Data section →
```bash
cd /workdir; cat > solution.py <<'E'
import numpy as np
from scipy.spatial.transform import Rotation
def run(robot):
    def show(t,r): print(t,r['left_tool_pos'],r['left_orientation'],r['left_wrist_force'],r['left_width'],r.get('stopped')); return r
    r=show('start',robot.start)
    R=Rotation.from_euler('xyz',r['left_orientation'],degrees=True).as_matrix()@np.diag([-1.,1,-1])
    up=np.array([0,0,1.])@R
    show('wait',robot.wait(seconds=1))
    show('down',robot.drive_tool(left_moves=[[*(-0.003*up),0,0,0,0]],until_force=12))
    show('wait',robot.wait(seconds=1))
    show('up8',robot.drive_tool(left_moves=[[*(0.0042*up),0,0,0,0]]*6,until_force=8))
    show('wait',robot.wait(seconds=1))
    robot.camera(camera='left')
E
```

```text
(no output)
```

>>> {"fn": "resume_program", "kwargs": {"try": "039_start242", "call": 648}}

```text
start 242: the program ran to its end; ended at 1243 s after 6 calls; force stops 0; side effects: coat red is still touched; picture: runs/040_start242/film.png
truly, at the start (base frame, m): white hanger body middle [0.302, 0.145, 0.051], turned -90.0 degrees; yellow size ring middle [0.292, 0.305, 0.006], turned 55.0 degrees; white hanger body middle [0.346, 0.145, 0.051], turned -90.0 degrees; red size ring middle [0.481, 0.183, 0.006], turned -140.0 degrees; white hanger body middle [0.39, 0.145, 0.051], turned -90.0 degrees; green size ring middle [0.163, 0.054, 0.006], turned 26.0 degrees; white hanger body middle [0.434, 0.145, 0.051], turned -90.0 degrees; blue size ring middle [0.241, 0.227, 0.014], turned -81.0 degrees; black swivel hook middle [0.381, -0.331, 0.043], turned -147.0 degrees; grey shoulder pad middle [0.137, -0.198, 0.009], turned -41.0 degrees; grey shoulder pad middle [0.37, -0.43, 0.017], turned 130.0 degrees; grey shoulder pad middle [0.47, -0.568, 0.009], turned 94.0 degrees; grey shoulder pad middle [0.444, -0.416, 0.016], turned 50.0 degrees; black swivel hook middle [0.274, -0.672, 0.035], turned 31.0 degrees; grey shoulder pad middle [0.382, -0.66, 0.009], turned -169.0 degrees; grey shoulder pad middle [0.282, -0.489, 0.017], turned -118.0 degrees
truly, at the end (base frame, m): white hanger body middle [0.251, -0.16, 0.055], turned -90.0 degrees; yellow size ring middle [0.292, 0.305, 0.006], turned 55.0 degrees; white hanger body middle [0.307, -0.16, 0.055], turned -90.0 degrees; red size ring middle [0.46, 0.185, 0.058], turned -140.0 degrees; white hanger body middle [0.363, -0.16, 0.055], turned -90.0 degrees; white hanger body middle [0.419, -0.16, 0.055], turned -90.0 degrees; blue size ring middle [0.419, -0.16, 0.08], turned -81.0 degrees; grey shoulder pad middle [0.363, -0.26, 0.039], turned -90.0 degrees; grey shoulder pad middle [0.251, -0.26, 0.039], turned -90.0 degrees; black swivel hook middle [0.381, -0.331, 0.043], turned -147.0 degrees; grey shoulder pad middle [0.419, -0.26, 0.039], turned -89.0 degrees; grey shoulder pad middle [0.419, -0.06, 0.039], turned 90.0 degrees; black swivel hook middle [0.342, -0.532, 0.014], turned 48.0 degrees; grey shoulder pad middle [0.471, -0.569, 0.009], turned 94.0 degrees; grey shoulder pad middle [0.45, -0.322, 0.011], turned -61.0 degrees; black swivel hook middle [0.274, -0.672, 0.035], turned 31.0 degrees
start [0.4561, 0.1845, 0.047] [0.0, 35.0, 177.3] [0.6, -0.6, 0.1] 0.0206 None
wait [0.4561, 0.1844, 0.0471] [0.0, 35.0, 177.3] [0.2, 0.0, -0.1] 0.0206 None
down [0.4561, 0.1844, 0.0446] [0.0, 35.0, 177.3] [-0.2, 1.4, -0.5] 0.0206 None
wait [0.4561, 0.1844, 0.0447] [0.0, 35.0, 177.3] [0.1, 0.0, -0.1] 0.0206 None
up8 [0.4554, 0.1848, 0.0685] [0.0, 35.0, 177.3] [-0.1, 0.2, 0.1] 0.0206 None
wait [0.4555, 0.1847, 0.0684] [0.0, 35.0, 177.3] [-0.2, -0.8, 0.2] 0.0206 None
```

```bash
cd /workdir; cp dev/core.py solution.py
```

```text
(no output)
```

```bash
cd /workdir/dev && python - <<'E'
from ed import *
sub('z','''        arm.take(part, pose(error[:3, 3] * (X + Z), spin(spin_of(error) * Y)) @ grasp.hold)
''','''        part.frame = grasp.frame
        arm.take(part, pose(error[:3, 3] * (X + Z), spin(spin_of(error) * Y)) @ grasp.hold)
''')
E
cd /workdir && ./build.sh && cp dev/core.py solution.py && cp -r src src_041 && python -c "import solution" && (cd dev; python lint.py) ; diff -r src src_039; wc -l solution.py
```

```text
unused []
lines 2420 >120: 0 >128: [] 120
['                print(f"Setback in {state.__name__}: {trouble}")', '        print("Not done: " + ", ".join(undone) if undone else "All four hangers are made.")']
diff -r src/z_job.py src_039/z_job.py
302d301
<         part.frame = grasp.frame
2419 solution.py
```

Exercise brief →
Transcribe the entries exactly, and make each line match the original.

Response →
```bash
cd /workdir; cat > solution.py <<'E'
import numpy as np
from scipy.spatial.transform import Rotation
def run(robot):
    def show(t,r): print(t,r['left_tool_pos'],r['left_orientation'],r['left_wrist_force'],r['left_width'],r.get('stopped')); return r
    r=show('start',robot.start)
    R=Rotation.from_euler('xyz',r['left_orientation'],degrees=True).as_matrix()@np.diag([-1.,1,-1])
    up=np.array([0,0,1.])@R
    show('wait',robot.wait(seconds=1))
    show('down',robot.drive_tool(left_moves=[[*(-0.003*up),0,0,0,0]],until_force=12))
    show('wait',robot.wait(seconds=1))
    show('up8',robot.drive_tool(left_moves=[[*(0.0042*up),0,0,0,0]]*6,until_force=8))
    show('wait',robot.wait(seconds=1))
    robot.camera(camera='left')
E
```

```text
(no output)
```

>>> {"fn": "resume_program", "kwargs": {"try": "039_start242", "call": 648}}

```text
start 242: the program ran to its end; ended at 1243 s after 6 calls; force stops 0; side effects: coat red is still touched; picture: runs/040_start242/film.png
truly, at the start (base frame, m): white hanger body middle [0.302, 0.145, 0.051], turned -90.0 degrees; yellow size ring middle [0.292, 0.305, 0.006], turned 55.0 degrees; white hanger body middle [0.346, 0.145, 0.051], turned -90.0 degrees; red size ring middle [0.481, 0.183, 0.006], turned -140.0 degrees; white hanger body middle [0.39, 0.145, 0.051], turned -90.0 degrees; green size ring middle [0.163, 0.054, 0.006], turned 26.0 degrees; white hanger body middle [0.434, 0.145, 0.051], turned -90.0 degrees; blue size ring middle [0.241, 0.227, 0.014], turned -81.0 degrees; black swivel hook middle [0.381, -0.331, 0.043], turned -147.0 degrees; grey shoulder pad middle [0.137, -0.198, 0.009], turned -41.0 degrees; grey shoulder pad middle [0.37, -0.43, 0.017], turned 130.0 degrees; grey shoulder pad middle [0.47, -0.568, 0.009], turned 94.0 degrees; grey shoulder pad middle [0.444, -0.416, 0.016], turned 50.0 degrees; black swivel hook middle [0.274, -0.672, 0.035], turned 31.0 degrees; grey shoulder pad middle [0.382, -0.66, 0.009], turned -169.0 degrees; grey shoulder pad middle [0.282, -0.489, 0.017], turned -118.0 degrees
truly, at the end (base frame, m): white hanger body middle [0.251, -0.16, 0.055], turned -90.0 degrees; yellow size ring middle [0.292, 0.305, 0.006], turned 55.0 degrees; white hanger body middle [0.307, -0.16, 0.055], turned -90.0 degrees; red size ring middle [0.46, 0.185, 0.058], turned -140.0 degrees; white hanger body middle [0.363, -0.16, 0.055], turned -90.0 degrees; white hanger body middle [0.419, -0.16, 0.055], turned -90.0 degrees; blue size ring middle [0.419, -0.16, 0.08], turned -81.0 degrees; grey shoulder pad middle [0.363, -0.26, 0.039], turned -90.0 degrees; grey shoulder pad middle [0.251, -0.26, 0.039], turned -90.0 degrees; black swivel hook middle [0.381, -0.331, 0.043], turned -147.0 degrees; grey shoulder pad middle [0.419, -0.26, 0.039], turned -89.0 degrees; grey shoulder pad middle [0.419, -0.06, 0.039], turned 90.0 degrees; black swivel hook middle [0.342, -0.532, 0.014], turned 48.0 degrees; grey shoulder pad middle [0.471, -0.569, 0.009], turned 94.0 degrees; grey shoulder pad middle [0.45, -0.322, 0.011], turned -61.0 degrees; black swivel hook middle [0.274, -0.672, 0.035], turned 31.0 degrees
start [0.4561, 0.1845, 0.047] [0.0, 35.0, 177.3] [0.6, -0.6, 0.1] 0.0206 None
wait [0.4561, 0.1844, 0.0471] [0.0, 35.0, 177.3] [0.2, 0.0, -0.1] 0.0206 None
down [0.4561, 0.1844, 0.0446] [0.0, 35.0, 177.3] [-0.2, 1.4, -0.5] 0.0206 None
wait [0.4561, 0.1844, 0.0447] [0.0, 35.0, 177.3] [0.1, 0.0, -0.1] 0.0206 None
up8 [0.4554, 0.1848, 0.0685] [0.0, 35.0, 177.3] [-0.1, 0.2, 0.1] 0.0206 None
wait [0.4555, 0.1847, 0.0684] [0.0, 35.0, 177.3] [-0.2, -0.8, 0.2] 0.0206 None
```

```bash
cd /workdir; cp dev/core.py solution.py
```

```text
(no output)
```

```bash
cd /workdir/dev && python - <<'E'
from ed import *
sub('z','''        arm.take(part, pose(error[:3, 3] * (X + Z), spin(spin_of(error) * Y)) @ grasp.hold)
''','''        part.frame = grasp.frame
        arm.take(part, pose(error[:3, 3] * (X + Z), spin(spin_of(error) * Y)) @ grasp.hold)
''')
E
cd /workdir && ./build.sh && cp dev/core.py solution.py && cp -r src src_041 && python -c "import solution" && (cd dev; python lint.py) ; diff -r src src_039; wc -l solution.py
```

```text
unused []
lines 2420 >120: 0 >128: [] 120
['                print(f"Setback in {state.__name__}: {trouble}")', '        print("Not done: " + ", ".join(undone) if undone else "All four hangers are made.")']
diff -r src/z_job.py src_039/z_job.py
302d301
<         part.frame = grasp.frame
2419 solution.py
```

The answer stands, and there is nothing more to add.